I read Core Economics - the team that blogs there is excellent. But I hadn't realised that Core's Stephen King is Dean of Economics at Monash. Here's King on the merits of Monash over Melbourne. I can't imagine Kiwi PVCs doing this; differences among programmes here seem more seen as a problem to be solved than an opportunity.
Once there's enough bloggers around, universities can start doing this sort of thing:
Most Victorian universities have created blogging sites on their home webpages for their opinionated academics and students. ... RMIT University created a site last month called "blog central" as a space for academics to blog, with 15 categories ranging from arts and community to social science and sustainability. Deakin Speaking is a blog page for that university's academics to publish opinions and comments.I don't particularly like the format of either; they're dedicated platforms rather than syndicators of independently produced content. But it shows there's a critical mass within Aussie universities that doesn't exist in New Zealand. I don't think that any New Zealand university would have enough bloggers to make a go of it.

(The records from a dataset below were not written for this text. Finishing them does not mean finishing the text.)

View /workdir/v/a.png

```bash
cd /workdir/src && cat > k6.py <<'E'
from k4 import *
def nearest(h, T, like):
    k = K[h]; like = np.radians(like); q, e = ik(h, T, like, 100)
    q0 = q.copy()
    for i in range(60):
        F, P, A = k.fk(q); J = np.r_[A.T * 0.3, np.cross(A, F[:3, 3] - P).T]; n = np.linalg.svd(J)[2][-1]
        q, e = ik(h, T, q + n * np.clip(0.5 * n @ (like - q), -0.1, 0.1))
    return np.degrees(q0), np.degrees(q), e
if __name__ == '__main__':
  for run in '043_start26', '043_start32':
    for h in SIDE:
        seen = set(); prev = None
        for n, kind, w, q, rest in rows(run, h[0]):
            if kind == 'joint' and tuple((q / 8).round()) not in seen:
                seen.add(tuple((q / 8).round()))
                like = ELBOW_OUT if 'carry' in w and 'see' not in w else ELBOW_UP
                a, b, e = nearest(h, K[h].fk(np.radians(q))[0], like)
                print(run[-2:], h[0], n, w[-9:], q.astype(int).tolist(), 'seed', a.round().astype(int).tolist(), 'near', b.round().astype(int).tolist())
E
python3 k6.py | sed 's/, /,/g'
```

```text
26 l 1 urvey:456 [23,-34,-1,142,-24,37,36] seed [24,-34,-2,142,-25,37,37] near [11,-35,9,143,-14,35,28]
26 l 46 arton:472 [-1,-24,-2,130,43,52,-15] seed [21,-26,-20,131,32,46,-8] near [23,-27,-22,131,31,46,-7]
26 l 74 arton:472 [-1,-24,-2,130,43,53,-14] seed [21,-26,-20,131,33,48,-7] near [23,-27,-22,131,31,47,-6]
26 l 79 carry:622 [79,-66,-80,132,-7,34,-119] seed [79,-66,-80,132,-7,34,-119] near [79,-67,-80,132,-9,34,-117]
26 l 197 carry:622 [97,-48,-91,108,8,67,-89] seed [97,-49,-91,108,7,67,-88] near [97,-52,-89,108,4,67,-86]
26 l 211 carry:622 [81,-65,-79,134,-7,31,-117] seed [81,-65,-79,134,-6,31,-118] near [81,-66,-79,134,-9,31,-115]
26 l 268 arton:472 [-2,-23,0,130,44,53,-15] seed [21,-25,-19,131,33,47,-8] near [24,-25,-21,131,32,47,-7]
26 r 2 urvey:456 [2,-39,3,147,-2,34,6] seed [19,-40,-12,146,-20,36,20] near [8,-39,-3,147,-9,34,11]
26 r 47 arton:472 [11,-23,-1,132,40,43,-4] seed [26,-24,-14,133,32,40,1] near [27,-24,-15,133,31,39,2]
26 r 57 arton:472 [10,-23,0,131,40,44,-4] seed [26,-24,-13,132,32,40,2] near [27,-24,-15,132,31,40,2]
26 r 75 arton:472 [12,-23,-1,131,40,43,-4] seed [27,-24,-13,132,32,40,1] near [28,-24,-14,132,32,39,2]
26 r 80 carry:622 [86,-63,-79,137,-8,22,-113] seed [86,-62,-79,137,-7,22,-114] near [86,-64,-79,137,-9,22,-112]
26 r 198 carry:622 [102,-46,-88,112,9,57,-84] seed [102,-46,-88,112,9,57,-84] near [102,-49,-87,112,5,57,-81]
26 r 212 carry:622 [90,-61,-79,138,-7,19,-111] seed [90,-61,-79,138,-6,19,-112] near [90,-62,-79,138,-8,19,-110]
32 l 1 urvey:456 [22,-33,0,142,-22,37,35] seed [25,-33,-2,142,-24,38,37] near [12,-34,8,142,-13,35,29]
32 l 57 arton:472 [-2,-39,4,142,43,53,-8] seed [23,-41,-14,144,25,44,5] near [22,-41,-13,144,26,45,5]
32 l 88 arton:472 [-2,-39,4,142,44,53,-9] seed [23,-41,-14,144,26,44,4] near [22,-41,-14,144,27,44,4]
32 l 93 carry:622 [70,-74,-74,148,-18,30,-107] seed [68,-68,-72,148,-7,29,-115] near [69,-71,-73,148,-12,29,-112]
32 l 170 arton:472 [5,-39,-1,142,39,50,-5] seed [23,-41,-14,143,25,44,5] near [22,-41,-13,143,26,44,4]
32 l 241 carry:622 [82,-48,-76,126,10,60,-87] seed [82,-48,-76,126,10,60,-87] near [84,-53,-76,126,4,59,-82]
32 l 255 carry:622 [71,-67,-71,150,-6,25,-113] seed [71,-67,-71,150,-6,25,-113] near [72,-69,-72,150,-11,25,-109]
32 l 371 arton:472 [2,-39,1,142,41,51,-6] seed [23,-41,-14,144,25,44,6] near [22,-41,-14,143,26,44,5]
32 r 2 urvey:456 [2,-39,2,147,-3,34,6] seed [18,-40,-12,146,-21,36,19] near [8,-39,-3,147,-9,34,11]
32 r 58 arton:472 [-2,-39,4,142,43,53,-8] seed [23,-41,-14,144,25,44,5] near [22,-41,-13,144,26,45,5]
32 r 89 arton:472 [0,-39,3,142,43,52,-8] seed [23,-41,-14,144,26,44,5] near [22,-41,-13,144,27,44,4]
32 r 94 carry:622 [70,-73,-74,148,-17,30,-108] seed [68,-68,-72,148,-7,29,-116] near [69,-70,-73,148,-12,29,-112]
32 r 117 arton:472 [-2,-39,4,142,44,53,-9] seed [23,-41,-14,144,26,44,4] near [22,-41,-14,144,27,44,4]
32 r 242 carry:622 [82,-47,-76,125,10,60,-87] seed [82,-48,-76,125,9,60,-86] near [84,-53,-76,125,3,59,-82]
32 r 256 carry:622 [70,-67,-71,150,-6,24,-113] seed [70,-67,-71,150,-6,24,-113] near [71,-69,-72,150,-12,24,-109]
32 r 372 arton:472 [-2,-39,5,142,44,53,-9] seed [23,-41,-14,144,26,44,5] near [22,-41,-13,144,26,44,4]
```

According to The Age, "thousands of Australian academics have personal blogs, including at least one vice-chancellor...". I don't believe the number's in the thousands unless you count grad students. But it's got to be more than in New Zealand. Here, we have the folks at SciBlogs and maybe a half dozen independents, of which I can only think of two off the top: Xavier Marquez and Bryce Edwards. I really don't know what accounts for the difference between NZ and Australia. Academics on both sides of the ditch face similar incentive structures. Maybe it's a combination of the more demure Kiwi personality and agglomeration effects.